During my high-school year, I took part in the school drama team. It was actually established the year I first entered secondary school, and during the five-year time It had quite a glorious winning records, though. Well, I'm not going to talk about the team itself, but the other opponent teams I met during the drama competition. I had this notion, when first enrolled in drama, that the plays would mostly be revolving around fairytale like sappy damsel-in-distress cliches and a lot of props and backdrops. However, to my utmost surprise, the issues portrayed by the drama teams were much more real, solemn and reflective. One of which was 'The Masquerade'. The play started out as three friends tried to conceal their own secrets from each other, but ended up with revelation of truth and how they tried to cope up with their problems. The drama title was a witty one, figuratively it meant that the main characters were wearing masks, masked from the truth and yet they were friends. Sarcastic indeed.

Daniel's header is quite understandable for everyone. It is very true, isn't it? Our entity seems to get nebulous from time to time: we are different people to different people. Our personality become so volatile that it seems so impossible to be true to ourselves. But, why?
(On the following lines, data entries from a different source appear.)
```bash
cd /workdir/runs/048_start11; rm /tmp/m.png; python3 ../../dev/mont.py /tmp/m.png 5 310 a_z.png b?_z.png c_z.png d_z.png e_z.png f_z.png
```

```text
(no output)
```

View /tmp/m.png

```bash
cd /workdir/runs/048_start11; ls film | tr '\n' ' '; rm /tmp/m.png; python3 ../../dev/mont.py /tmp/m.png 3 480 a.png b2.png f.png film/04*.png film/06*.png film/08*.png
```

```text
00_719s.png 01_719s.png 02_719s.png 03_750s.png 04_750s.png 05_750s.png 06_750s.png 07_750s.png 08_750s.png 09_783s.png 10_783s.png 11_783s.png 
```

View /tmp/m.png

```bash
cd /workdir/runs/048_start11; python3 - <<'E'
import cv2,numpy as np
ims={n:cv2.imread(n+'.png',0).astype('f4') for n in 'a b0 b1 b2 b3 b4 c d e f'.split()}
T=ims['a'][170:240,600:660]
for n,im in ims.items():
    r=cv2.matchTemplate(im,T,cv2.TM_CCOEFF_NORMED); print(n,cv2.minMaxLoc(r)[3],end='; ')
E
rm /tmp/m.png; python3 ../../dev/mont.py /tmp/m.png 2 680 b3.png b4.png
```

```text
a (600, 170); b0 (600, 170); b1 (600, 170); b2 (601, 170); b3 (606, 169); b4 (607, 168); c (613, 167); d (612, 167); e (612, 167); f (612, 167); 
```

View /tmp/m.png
Because this is the reality.

It's hypocritical to claim that one is always the same all the time. I'd say life has taught us to hold different perspectives at different things because this world is ever-changing. We are in an ever-changing dimension. From the minuscule passing of a second to the alternation of night and day, changes are cumulative. That's why we become different person, better or worse, because changes are transitional. The very nature of changing is so irresistible that we start to wonder:


Masquerade or Mirror?

We are the masquerades, ostentatious in order to disguise our insecurity.
People around us, on the other hand, are the mirrors, the agent to whom we can normally compare ourselves. Everyone is a walking mirror, reflecting different things in different phases of life. This reasons for the fact that we learn and acquire knowledge from time to time. This reasons for our changes. It is us who put on the masquerades to refuse people from looking through us. An instinctive reaction to ease our insecurity. So, where do we find the middle line? Are we to feign smiles all the times but licking our wound in a corner when nobody's around? Or lose ourself from taling blinding behind people? In fact, I don't know. Everyone has their own notion, and thus the assumed middle line is subjective.

So, Masquerade and Mirror are inevitable in our life. Learn to live and adjust ourselves to it, and life'd be much more simple and easy-going.